If you have a roomful of annuity experts together, you’d think there’d be more debate and disagreement, but that’s not the case. Oct. 19-21 in Boca Raton, Fla., the 2011 NAFA IMO Summit, “Building on Success,” took place and you would have thought it was the pastor preaching to the choir there were so many amens spoken. The consensus was this: innovation of products and competition from non-traditional annuity players will have a bearing on the landscape.
We spoke with event speakers Sheryl Moore, Eric Thomes and Allan Grissom to get their thoughts. In addition, just to make sure the Kool-Aid hadn’t been spiked, once we got back from the conference, we contacted additional annuity experts Dana Pederson and Jeremy Alexander.
On the following pages, read highlights from our conversations with these five esteemed annuity gurus.

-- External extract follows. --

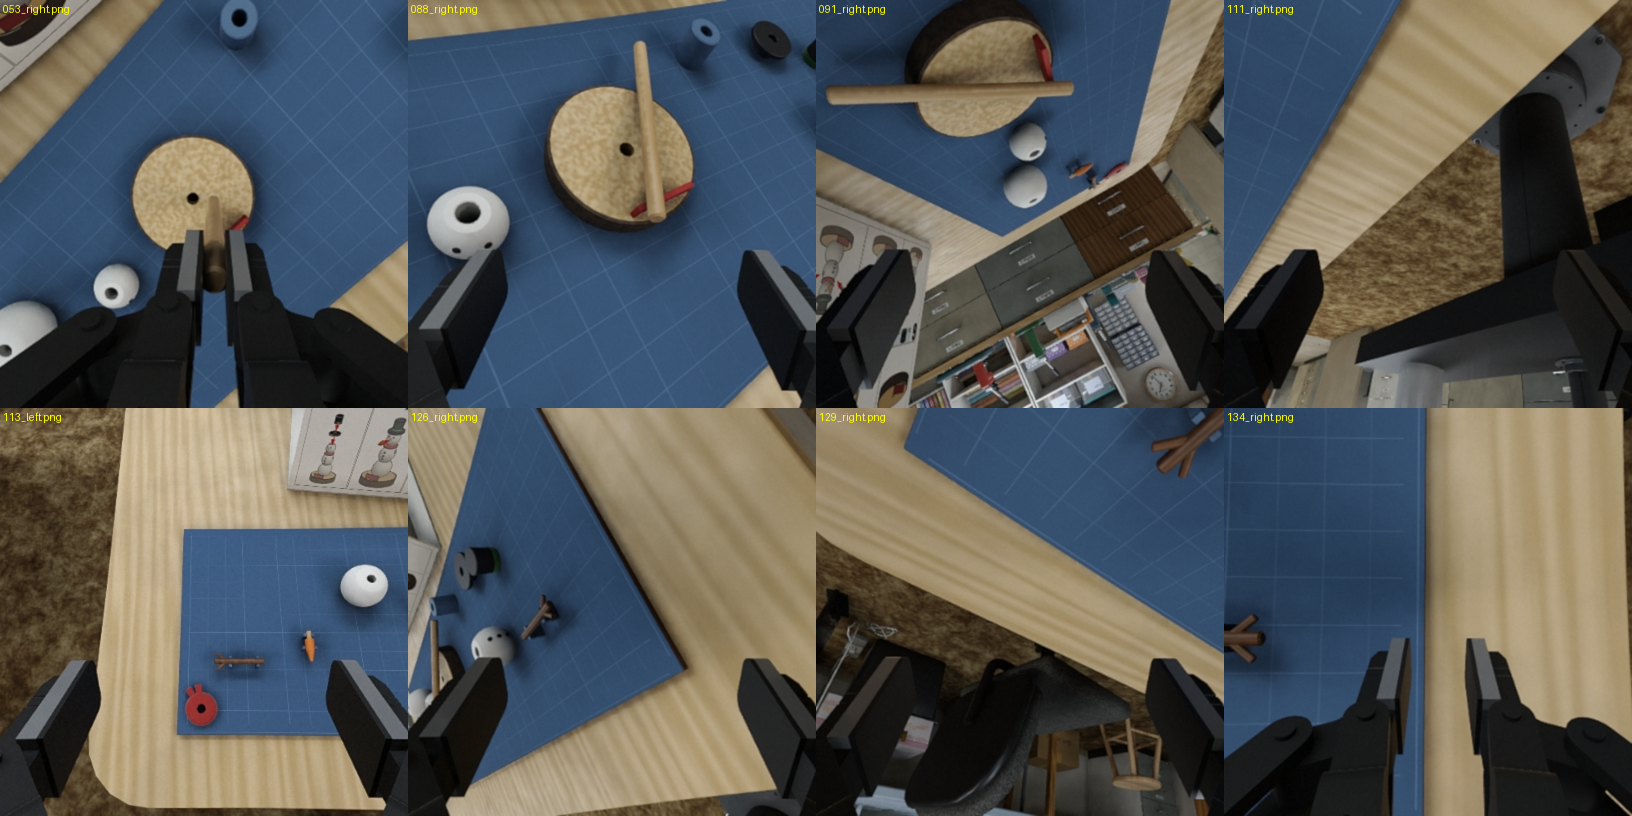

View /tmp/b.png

This is the most challenging environment we’ve seen for insurance agents because of fixed annuity rates averaging a little over two percent. But GLWBs (guaranteed lifetime withdrawal benefits) are an agent’s saving grace. It really gives agents an opportunity to talk to clients about guaranteed income and they can drive the point home by talking about how you can save Americans’ future with guaranteed income. Now, more than ever, agents need to look into these riders. And, the good news is, it’s happening. Currently, 60 percent of indexed products are elected with GLWBs on them.

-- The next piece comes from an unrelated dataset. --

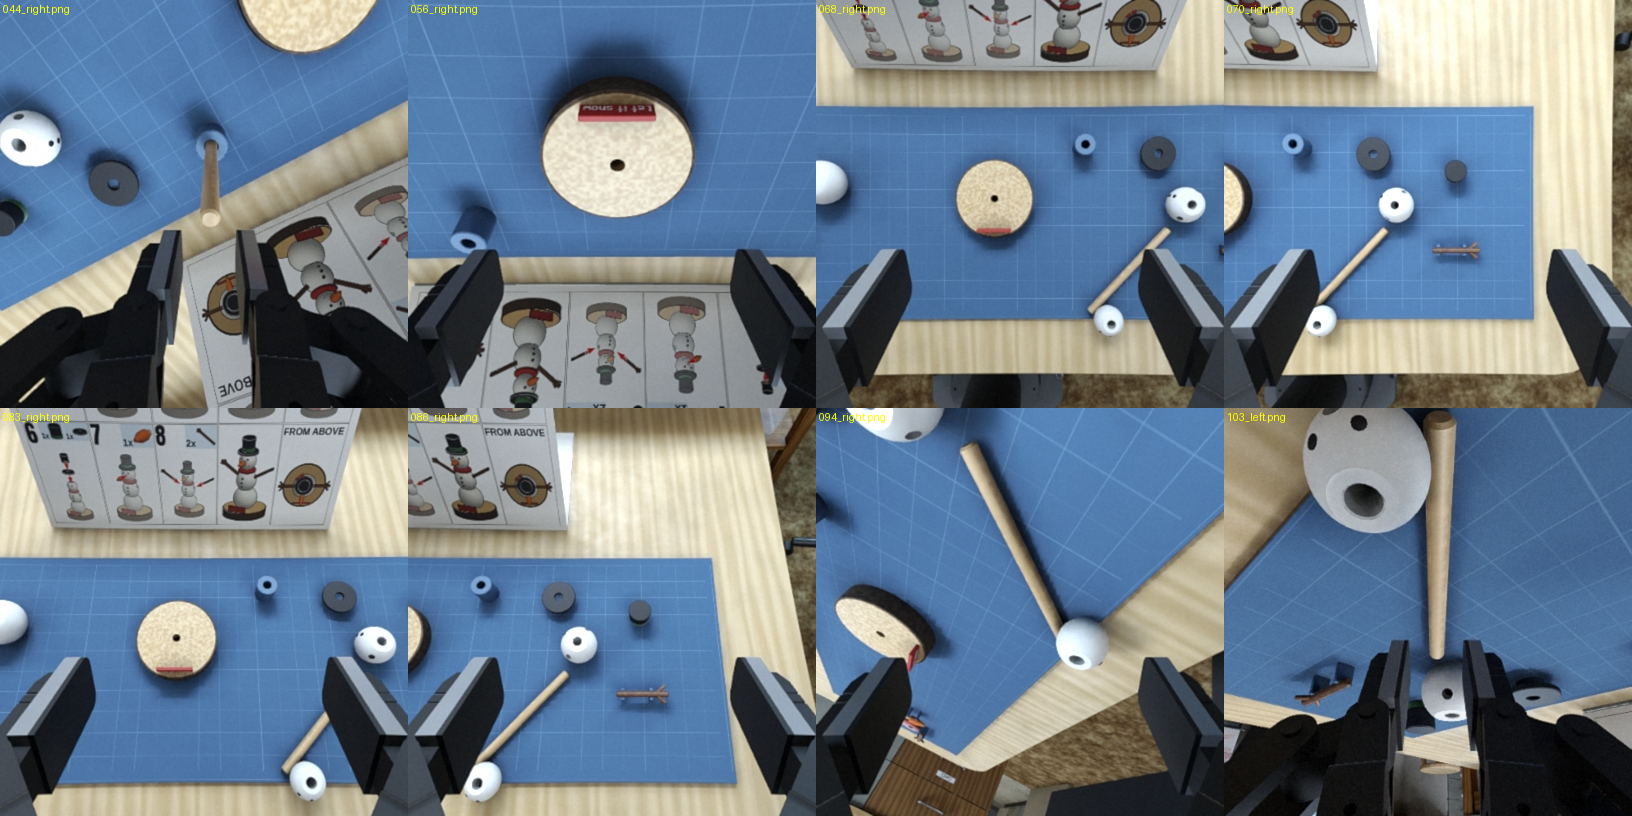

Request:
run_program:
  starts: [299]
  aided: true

An outlook for the annuity business:
As I said earlier, this is a challenging time for agents to make annuities sales propositions. But, it’s also a great time to be in this business. We all know how tough it’s been with the economy since 2008. But it’s opened the door for consumers. People have gotten savvier about finances the last three years. They want to get the best deal and they’ve taken control of their finances. They’re out, they’re researching the products, and they’re finding that indexed annuities are a better value proposition when compared to CDs. It’s opened the door to so much more consumer traffic for these products. When they do the research, people are finding out that annuities are the solution to the fear they’ve had about their finances since 2008.
President and CEO
On the annuity environment:
Even in light of the low-rate environment, carriers are pushing their annuity products out the door. Frankly, it’s because we’re in a good environment for fixed and indexed products compared to CDs and Treasuries. If the carriers can make 3 percent and offer 2 percent on a product, well, in this environment, they’ve got the banks beat. The carrier’s secret: When pricing a fixed annuity, the carrier can go out longer than the rate guarantee while the bank must buy three-year paper for three years.
On product diversity and broker-dealers:
It’s good for the carriers to diversify their portfolios because they need that diversity to get a strong rating. With all the suitability involved from the broker-dealer side, it really legitimizes the products and broadens their appeal. There may be short-term pain points, but there will be long-term comfort to the consumer. To broaden the market is a good thing.
On rate hikes:
I don’t expect rates to go up anytime soon, but if they did it could get a little bumpy for carriers as “retention” is the name of the game. If rates explode to the upside, and I’m not saying they will, then you could have people saying, Why am I staying with my 3 percent annuity, when the rates are at 6 percent?